Optimizing Function Closures

4 minute read

In this post I want to talk about optimizations for function closures.

Evaluating Function Closures

One of the biggest revelations for me when writing Marco was that functions are not actually first class citizens. Closures are.

When you define a function, you’re actually creating a object which has three pieces of data: An executable body, an environment, and a list of parameters.

This closure object is what can be passed around and eventually called. It will take care of evaluating the function body (which it holds) in the environment where the function was originally defined (which it also holds) extended with the parameters (which it also also holds) bound to the actual arguments.

This is the definition of evaluating a closure (hence, a function with lexical scope). The cool thing about this definition is that it maps exactly to the code.

The Insight

Consider the evaluation of the following code:

(def y 1)
(def f (function (x) (+ x y)))
(def z 42)

f is bound to a closure object that holds the following data:

  • The body: '(+ x y)
  • The parameters: 'x
  • The environment in the moment that f is defined

So what is currently on that environment?

Obviously, + and y have to be, because they are used in the body. With a bit of cleverness that I might eventually talk about, f also is (to allow recursion with anonymous functions). What about z?

I wrote in this other post that z would be available. I have changed this now, and things declared after the declaration of the function are not available, by definition. With that I might have killed mutual recursion for now. I’ll figure that out later.

The interesting question here is: What about -? What about *, def, set! etc?

None of these bindings are used in the function body, so one could argue that they should not be there. This is an known optimization for closure environments and I have added this to Marco.

The Trick

But how do you know what needs to be available in the closure environment? I won’t make this post long and just say that there are formal ways to do it.

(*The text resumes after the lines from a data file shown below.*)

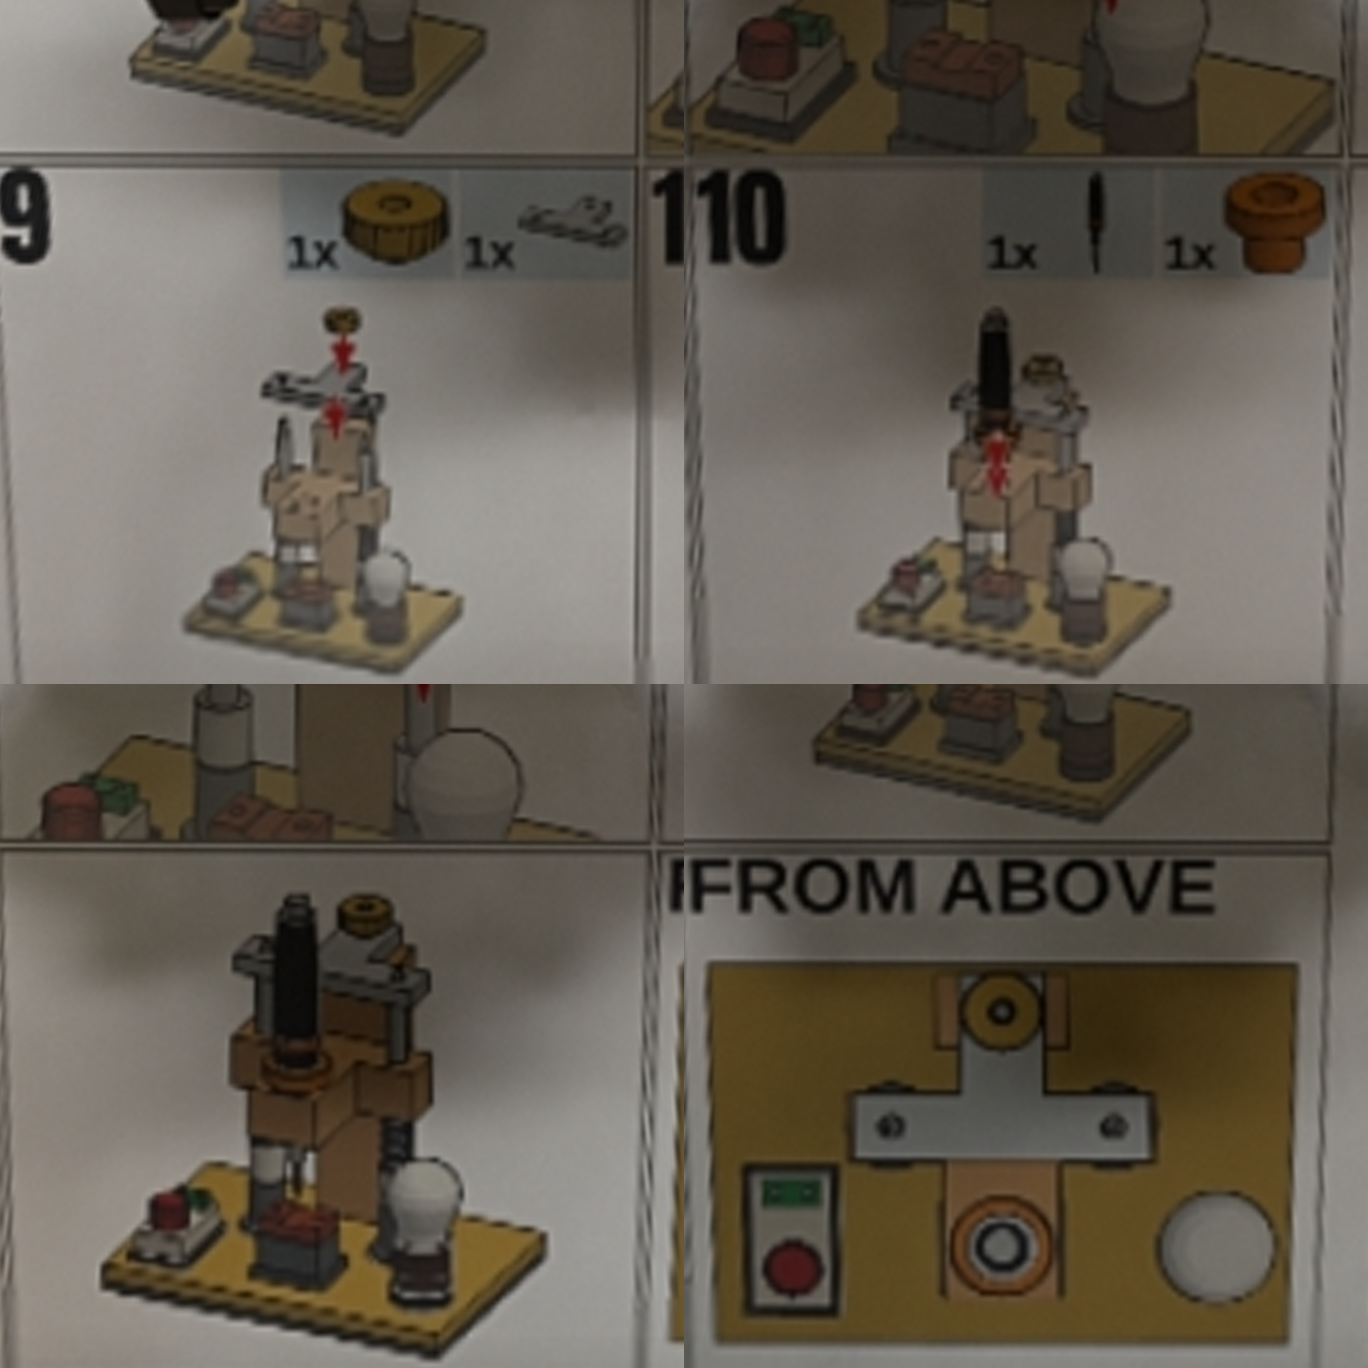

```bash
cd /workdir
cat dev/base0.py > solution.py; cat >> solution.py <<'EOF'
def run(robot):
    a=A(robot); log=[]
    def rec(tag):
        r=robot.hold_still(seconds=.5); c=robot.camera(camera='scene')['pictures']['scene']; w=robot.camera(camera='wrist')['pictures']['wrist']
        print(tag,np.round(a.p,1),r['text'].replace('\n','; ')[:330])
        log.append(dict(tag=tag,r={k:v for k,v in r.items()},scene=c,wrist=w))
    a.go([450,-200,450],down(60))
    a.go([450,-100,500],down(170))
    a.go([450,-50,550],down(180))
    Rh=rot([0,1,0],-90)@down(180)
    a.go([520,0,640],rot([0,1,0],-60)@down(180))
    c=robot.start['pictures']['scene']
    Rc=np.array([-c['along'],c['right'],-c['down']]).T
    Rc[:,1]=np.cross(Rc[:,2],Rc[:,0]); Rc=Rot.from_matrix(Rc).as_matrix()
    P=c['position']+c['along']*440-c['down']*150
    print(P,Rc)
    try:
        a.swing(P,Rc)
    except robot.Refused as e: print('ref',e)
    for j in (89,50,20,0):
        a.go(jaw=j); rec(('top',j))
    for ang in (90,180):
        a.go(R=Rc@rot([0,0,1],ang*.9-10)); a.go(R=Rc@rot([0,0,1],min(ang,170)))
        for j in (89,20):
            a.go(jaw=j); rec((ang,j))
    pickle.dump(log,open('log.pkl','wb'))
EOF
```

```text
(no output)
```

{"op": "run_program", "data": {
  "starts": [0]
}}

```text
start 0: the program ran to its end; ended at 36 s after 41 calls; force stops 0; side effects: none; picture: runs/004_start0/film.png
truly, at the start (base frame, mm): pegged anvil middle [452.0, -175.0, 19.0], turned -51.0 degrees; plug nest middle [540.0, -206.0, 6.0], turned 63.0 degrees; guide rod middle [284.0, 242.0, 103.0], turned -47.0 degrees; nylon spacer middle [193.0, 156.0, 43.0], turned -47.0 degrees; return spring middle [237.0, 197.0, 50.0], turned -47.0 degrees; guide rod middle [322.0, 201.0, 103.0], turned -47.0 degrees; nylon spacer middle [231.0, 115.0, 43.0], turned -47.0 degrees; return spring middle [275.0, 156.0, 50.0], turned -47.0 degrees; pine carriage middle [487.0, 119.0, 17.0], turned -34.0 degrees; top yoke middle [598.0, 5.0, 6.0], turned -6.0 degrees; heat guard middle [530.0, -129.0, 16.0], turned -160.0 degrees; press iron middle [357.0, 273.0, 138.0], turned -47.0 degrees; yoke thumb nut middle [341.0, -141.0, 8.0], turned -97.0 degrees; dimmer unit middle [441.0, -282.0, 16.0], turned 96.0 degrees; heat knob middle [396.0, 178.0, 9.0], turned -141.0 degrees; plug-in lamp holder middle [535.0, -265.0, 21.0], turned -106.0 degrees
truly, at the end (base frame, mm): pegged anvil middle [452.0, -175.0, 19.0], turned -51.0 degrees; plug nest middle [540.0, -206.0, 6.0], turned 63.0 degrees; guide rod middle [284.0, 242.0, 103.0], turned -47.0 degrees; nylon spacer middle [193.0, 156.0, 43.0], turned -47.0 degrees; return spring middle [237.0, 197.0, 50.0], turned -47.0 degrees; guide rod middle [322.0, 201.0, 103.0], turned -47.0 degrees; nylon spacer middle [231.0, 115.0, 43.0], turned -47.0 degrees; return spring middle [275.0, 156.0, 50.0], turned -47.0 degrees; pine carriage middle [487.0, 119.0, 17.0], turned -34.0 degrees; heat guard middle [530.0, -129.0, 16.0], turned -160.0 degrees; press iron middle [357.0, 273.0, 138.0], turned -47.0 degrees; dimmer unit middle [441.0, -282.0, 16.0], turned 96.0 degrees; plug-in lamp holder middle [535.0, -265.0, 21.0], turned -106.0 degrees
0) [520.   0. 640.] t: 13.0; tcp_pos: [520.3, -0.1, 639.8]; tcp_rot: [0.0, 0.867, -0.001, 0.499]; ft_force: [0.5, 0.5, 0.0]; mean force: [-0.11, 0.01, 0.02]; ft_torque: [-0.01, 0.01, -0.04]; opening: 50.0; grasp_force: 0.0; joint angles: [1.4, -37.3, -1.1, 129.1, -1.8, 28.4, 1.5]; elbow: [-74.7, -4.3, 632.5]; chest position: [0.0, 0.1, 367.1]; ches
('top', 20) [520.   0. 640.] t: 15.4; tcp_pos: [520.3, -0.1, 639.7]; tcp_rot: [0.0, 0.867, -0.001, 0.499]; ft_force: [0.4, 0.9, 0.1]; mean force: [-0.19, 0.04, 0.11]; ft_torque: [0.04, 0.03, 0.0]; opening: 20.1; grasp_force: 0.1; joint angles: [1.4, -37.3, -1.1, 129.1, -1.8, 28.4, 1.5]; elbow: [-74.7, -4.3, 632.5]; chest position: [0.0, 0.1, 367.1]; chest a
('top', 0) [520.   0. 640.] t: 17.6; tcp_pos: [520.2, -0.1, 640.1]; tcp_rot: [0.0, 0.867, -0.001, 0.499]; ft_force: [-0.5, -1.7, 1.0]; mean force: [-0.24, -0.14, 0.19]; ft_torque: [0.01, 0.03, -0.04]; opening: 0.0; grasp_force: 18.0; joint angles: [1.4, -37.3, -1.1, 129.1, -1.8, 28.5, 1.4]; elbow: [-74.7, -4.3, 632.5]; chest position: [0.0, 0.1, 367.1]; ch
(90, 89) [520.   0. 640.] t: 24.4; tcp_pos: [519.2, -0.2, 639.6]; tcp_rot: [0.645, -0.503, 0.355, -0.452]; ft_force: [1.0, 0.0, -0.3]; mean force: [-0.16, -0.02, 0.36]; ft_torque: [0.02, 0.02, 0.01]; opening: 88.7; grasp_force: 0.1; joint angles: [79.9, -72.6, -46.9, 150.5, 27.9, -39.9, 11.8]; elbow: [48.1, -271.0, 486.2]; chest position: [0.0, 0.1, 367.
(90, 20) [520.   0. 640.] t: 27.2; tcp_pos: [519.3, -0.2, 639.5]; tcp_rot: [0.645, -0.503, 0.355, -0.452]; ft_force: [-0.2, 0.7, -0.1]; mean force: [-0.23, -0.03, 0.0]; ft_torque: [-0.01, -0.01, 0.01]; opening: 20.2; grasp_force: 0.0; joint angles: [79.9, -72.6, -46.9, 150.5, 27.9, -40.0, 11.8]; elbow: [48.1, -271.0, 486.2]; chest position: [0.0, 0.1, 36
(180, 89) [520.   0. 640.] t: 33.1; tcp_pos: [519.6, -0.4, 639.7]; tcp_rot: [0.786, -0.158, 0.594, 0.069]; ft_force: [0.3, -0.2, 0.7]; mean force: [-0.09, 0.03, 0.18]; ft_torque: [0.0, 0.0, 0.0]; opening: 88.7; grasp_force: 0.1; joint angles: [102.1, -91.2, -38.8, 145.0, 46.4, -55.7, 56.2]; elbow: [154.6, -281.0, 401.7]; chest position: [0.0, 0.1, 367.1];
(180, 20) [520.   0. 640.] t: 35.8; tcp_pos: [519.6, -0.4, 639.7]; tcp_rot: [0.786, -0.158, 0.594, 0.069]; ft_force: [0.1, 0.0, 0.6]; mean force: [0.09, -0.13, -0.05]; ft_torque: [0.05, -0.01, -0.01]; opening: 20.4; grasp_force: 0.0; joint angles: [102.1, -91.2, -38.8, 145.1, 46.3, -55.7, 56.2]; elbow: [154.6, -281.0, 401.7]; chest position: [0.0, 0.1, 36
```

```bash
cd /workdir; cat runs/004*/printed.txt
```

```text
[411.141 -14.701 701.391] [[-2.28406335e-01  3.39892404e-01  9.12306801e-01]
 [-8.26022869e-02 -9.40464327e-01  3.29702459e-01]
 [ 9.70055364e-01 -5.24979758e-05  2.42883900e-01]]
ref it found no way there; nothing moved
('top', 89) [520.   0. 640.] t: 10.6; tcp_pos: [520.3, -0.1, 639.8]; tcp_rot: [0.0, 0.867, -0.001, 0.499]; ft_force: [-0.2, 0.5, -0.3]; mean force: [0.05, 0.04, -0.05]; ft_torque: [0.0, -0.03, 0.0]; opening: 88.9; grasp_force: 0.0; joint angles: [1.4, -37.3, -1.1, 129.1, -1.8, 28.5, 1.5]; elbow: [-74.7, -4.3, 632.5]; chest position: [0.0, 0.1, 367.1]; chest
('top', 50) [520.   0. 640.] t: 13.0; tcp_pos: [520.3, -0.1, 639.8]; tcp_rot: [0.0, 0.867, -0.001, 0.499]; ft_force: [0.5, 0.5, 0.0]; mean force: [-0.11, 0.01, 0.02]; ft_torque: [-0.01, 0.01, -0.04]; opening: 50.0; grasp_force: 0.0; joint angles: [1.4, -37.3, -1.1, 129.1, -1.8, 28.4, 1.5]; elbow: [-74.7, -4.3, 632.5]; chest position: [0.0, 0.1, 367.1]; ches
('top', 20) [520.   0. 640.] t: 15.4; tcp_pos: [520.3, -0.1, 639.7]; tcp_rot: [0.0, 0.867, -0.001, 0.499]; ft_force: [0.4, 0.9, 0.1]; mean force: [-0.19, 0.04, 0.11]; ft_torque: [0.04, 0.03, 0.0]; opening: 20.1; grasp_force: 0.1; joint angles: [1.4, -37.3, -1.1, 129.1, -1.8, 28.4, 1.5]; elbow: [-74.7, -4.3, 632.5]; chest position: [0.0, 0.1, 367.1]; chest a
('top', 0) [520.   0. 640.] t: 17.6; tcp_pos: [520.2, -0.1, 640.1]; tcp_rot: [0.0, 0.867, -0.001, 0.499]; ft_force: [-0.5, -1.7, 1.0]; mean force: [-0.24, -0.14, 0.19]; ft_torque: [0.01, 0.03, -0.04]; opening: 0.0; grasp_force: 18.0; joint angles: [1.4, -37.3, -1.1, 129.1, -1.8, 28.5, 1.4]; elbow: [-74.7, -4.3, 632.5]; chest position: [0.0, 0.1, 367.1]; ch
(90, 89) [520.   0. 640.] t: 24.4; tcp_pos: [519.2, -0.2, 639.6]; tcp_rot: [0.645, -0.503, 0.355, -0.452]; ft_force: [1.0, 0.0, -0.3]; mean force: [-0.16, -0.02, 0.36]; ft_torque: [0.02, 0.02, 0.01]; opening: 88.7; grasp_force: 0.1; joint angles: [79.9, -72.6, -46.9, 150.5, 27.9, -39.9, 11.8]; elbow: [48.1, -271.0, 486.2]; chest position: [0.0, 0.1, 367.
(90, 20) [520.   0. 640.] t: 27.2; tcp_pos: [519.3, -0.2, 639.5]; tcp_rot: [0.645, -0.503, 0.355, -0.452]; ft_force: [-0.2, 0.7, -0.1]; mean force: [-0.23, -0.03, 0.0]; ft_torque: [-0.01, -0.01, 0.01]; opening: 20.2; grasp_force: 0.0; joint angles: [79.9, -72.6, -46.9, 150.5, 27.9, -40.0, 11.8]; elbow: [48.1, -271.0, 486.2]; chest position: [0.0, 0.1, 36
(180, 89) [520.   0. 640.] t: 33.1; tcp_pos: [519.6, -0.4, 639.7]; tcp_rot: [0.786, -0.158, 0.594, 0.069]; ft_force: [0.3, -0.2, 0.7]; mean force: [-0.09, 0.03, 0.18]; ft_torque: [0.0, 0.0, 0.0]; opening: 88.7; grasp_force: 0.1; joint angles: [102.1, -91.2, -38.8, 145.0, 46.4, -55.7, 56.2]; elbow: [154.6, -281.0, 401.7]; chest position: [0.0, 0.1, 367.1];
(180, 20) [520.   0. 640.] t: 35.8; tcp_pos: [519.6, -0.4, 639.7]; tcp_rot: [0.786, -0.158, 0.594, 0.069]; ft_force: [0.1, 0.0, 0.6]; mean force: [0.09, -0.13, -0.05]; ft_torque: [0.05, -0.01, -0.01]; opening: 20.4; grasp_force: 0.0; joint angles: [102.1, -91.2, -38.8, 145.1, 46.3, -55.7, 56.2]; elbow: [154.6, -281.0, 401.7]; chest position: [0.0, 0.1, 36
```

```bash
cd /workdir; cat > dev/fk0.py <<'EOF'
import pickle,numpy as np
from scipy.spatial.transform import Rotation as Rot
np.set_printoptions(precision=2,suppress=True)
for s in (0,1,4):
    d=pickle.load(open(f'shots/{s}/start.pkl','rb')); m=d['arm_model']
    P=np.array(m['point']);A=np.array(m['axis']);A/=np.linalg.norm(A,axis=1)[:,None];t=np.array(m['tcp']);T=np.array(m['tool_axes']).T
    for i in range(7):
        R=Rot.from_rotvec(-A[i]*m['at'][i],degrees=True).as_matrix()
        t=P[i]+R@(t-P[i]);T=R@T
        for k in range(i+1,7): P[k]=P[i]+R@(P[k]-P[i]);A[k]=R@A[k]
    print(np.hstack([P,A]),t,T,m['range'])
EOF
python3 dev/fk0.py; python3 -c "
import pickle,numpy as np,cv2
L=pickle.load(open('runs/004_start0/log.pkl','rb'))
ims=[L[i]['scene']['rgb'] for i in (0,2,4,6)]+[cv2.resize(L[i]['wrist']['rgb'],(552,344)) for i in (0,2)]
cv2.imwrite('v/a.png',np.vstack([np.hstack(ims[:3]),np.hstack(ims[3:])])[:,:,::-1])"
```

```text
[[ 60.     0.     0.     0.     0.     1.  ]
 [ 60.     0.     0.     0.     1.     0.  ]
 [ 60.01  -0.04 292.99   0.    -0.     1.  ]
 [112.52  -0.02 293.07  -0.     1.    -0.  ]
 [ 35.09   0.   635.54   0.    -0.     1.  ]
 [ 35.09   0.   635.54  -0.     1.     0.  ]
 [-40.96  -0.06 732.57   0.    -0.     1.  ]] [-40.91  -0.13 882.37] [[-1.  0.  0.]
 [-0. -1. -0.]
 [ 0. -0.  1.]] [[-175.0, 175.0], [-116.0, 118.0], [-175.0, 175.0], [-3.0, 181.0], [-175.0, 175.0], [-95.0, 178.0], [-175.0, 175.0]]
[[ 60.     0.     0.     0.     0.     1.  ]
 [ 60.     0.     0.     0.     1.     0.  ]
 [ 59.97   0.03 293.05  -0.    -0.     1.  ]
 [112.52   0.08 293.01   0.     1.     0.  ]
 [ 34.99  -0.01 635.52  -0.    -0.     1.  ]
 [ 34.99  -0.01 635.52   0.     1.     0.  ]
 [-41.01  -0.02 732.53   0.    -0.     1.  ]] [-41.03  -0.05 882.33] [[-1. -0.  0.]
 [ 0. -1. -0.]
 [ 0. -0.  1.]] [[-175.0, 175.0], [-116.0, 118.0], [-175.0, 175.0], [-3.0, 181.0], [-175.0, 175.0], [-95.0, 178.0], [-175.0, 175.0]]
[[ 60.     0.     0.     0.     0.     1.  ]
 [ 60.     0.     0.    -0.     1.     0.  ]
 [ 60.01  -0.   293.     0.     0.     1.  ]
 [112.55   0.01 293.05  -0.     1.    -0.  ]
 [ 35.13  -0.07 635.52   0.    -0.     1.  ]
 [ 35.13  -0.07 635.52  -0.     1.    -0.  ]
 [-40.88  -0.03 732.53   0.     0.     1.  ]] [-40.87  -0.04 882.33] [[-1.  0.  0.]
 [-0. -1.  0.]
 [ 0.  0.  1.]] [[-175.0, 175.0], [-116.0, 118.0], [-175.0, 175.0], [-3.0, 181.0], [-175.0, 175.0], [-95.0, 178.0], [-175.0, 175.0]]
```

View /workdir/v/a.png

What I do is: During the function definition, I copy to the closure environment all symbols referenced in the body that are available at that point. The symbols I cannot find, I just assume they will be available later.

What happens later?

Currently there are three situations where symbols can be referenced in a function body and not be available at the time of the function definition:

  1. Parameters: They are available only when the function is about to be called. So I just ignore them because I know they will be bound during the call.

  2. Special forms: Symbols that are used inside special forms and won’t actually be used to lookup values. More on this later.

  3. Actual errors. Symbols that are not defined anywhere.

The way it is currently done, if you defined a function that uses a variable that is not defined, it will only cause an error when you call that function, even though the function definition itself is invalid, by definition. In a way I’m apologizing instead of asking for permission, but there is a reason for that.

Back to Number 2

Consider the following code:

(def f (function (x) (let (a x) a)))

f is a function that takes one argument and returns it. When evaluating this function definition, I have no way to know at that point that the first a is not actually a symbol lookup (it is actually defining a to be x). It has special meaning because of the evaluation semantics of let.

That is the whole reason for the delayed check.

In the current implementation, I will assume that a is not available in the environment for a reason. When later the function is called, a will never be really used for a lookup, so there won’t be an error. I believe this works for any special forms.

The “better” approach would be to peek into the body of the function, find the let and recognize it as a special form. Then each special form would have well defined semantics for free variables. Marco doesn’t have special forms yet, but I’m considering adding them.


Running the same tests as the previous post:


100  : 0.72s user 0.06s system 139% cpu 0.562 total
500  : 2.35s user 0.22s system 117% cpu 2.196 total
1000 : 5.77s user 0.25s system 107% cpu 5.618 total
5000 : 111.44s user 0.82s system 101% cpu 1:51.07 total
10000: too long to wait

Now with the optimization:

100  : 0.81s user 0.05s system 151% cpu 0.570 total
500  : 1.64s user 0.12s system 142% cpu 1.229 total
1000 : 2.95s user 0.20s system 117% cpu 2.691 total
5000 : 38.57s user 0.40s system 102% cpu 38.204 total
10000: 149.57s user 1.09s system 101% cpu 2:29.08 total

And remember this is a very simple test with a small environment. Imagine the gains when you have a big language.

If you are ever designing your own language, I suggest you do this as soon as you can. Do not focus on this in the very beginning, but if you ever feel you can do it, get to it. I had to do major changes to the implementation and even some semantics in order to get this working properly.